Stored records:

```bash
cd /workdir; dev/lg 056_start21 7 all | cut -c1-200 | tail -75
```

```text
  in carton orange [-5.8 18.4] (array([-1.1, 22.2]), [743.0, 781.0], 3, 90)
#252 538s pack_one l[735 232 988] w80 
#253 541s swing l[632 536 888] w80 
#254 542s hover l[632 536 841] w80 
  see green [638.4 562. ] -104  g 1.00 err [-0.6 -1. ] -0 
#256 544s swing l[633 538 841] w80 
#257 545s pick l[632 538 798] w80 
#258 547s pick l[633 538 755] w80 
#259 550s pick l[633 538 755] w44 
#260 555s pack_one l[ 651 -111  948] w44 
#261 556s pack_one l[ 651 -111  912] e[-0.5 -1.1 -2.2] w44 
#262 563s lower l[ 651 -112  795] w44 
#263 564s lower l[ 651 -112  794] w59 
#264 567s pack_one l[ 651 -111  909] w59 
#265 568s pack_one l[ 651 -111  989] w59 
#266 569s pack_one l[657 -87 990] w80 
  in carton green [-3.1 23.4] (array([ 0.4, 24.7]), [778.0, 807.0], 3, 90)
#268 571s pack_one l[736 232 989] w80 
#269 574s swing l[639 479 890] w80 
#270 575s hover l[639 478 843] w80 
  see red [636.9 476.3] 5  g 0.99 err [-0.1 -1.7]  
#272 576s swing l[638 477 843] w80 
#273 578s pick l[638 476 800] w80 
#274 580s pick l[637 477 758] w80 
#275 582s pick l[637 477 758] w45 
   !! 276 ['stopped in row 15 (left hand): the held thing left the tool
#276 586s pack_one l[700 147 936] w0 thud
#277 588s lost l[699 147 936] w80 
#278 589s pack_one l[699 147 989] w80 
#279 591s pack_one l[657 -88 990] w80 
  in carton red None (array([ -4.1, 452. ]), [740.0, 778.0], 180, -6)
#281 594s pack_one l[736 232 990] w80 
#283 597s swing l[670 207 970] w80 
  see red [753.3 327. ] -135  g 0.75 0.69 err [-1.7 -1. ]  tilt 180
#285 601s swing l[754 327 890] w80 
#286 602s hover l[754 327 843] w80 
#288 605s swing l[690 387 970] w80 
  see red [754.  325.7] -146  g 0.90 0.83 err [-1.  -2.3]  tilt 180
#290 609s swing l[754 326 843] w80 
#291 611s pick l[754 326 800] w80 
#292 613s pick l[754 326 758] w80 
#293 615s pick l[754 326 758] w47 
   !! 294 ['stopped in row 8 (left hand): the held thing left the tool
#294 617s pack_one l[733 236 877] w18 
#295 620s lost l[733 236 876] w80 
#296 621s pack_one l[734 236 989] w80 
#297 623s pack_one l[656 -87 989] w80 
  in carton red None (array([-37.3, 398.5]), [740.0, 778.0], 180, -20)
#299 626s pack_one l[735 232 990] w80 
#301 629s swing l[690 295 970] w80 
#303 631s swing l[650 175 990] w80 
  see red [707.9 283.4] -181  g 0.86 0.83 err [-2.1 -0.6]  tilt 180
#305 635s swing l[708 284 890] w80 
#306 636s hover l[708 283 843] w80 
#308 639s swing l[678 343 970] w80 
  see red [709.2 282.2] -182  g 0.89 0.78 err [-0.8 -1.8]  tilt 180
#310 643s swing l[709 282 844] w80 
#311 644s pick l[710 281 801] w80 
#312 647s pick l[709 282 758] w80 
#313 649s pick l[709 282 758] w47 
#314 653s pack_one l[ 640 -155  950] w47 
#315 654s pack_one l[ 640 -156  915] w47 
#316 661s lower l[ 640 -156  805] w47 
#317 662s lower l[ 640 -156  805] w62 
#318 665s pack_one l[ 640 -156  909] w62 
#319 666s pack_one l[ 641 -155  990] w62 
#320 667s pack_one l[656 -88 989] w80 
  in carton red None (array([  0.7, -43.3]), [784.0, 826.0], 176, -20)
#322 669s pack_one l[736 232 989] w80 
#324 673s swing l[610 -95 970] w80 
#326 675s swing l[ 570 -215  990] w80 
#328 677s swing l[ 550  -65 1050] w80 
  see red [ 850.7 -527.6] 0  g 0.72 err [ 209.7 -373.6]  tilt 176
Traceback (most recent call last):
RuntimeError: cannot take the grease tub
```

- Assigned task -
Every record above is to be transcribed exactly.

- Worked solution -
```bash
cd /workdir; dev/lg 056_start21 7 all | cut -c1-200 | tail -75
```

```text
  in carton orange [-5.8 18.4] (array([-1.1, 22.2]), [743.0, 781.0], 3, 90)
#252 538s pack_one l[735 232 988] w80 
#253 541s swing l[632 536 888] w80 
#254 542s hover l[632 536 841] w80 
  see green [638.4 562. ] -104  g 1.00 err [-0.6 -1. ] -0 
#256 544s swing l[633 538 841] w80 
#257 545s pick l[632 538 798] w80 
#258 547s pick l[633 538 755] w80 
#259 550s pick l[633 538 755] w44 
#260 555s pack_one l[ 651 -111  948] w44 
#261 556s pack_one l[ 651 -111  912] e[-0.5 -1.1 -2.2] w44 
#262 563s lower l[ 651 -112  795] w44 
#263 564s lower l[ 651 -112  794] w59 
#264 567s pack_one l[ 651 -111  909] w59 
#265 568s pack_one l[ 651 -111  989] w59 
#266 569s pack_one l[657 -87 990] w80 
  in carton green [-3.1 23.4] (array([ 0.4, 24.7]), [778.0, 807.0], 3, 90)
#268 571s pack_one l[736 232 989] w80 
#269 574s swing l[639 479 890] w80 
#270 575s hover l[639 478 843] w80 
  see red [636.9 476.3] 5  g 0.99 err [-0.1 -1.7]  
#272 576s swing l[638 477 843] w80 
#273 578s pick l[638 476 800] w80 
#274 580s pick l[637 477 758] w80 
#275 582s pick l[637 477 758] w45 
   !! 276 ['stopped in row 15 (left hand): the held thing left the tool
#276 586s pack_one l[700 147 936] w0 thud
#277 588s lost l[699 147 936] w80 
#278 589s pack_one l[699 147 989] w80 
#279 591s pack_one l[657 -88 990] w80 
  in carton red None (array([ -4.1, 452. ]), [740.0, 778.0], 180, -6)
#281 594s pack_one l[736 232 990] w80 
#283 597s swing l[670 207 970] w80 
  see red [753.3 327. ] -135  g 0.75 0.69 err [-1.7 -1. ]  tilt 180
#285 601s swing l[754 327 890] w80 
#286 602s hover l[754 327 843] w80 
#288 605s swing l[690 387 970] w80 
  see red [754.  325.7] -146  g 0.90 0.83 err [-1.  -2.3]  tilt 180
#290 609s swing l[754 326 843] w80 
#291 611s pick l[754 326 800] w80 
#292 613s pick l[754 326 758] w80 
#293 615s pick l[754 326 758] w47 
   !! 294 ['stopped in row 8 (left hand): the held thing left the tool
#294 617s pack_one l[733 236 877] w18 
#295 620s lost l[733 236 876] w80 
#296 621s pack_one l[734 236 989] w80 
#297 623s pack_one l[656 -87 989] w80 
  in carton red None (array([-37.3, 398.5]), [740.0, 778.0], 180, -20)
#299 626s pack_one l[735 232 990] w80 
#301 629s swing l[690 295 970] w80 
#303 631s swing l[650 175 990] w80 
  see red [707.9 283.4] -181  g 0.86 0.83 err [-2.1 -0.6]  tilt 180
#305 635s swing l[708 284 890] w80 
#306 636s hover l[708 283 843] w80 
#308 639s swing l[678 343 970] w80 
  see red [709.2 282.2] -182  g 0.89 0.78 err [-0.8 -1.8]  tilt 180
#310 643s swing l[709 282 844] w80 
#311 644s pick l[710 281 801] w80 
#312 647s pick l[709 282 758] w80 
#313 649s pick l[709 282 758] w47 
#314 653s pack_one l[ 640 -155  950] w47 
#315 654s pack_one l[ 640 -156  915] w47 
#316 661s lower l[ 640 -156  805] w47 
#317 662s lower l[ 640 -156  805] w62 
#318 665s pack_one l[ 640 -156  909] w62 
#319 666s pack_one l[ 641 -155  990] w62 
#320 667s pack_one l[656 -88 989] w80 
  in carton red None (array([  0.7, -43.3]), [784.0, 826.0], 176, -20)
#322 669s pack_one l[736 232 989] w80 
#324 673s swing l[610 -95 970] w80 
#326 675s swing l[ 570 -215  990] w80 
#328 677s swing l[ 550  -65 1050] w80 
  see red [ 850.7 -527.6] 0  g 0.72 err [ 209.7 -373.6]  tilt 176
Traceback (most recent call last):
RuntimeError: cannot take the grease tub
```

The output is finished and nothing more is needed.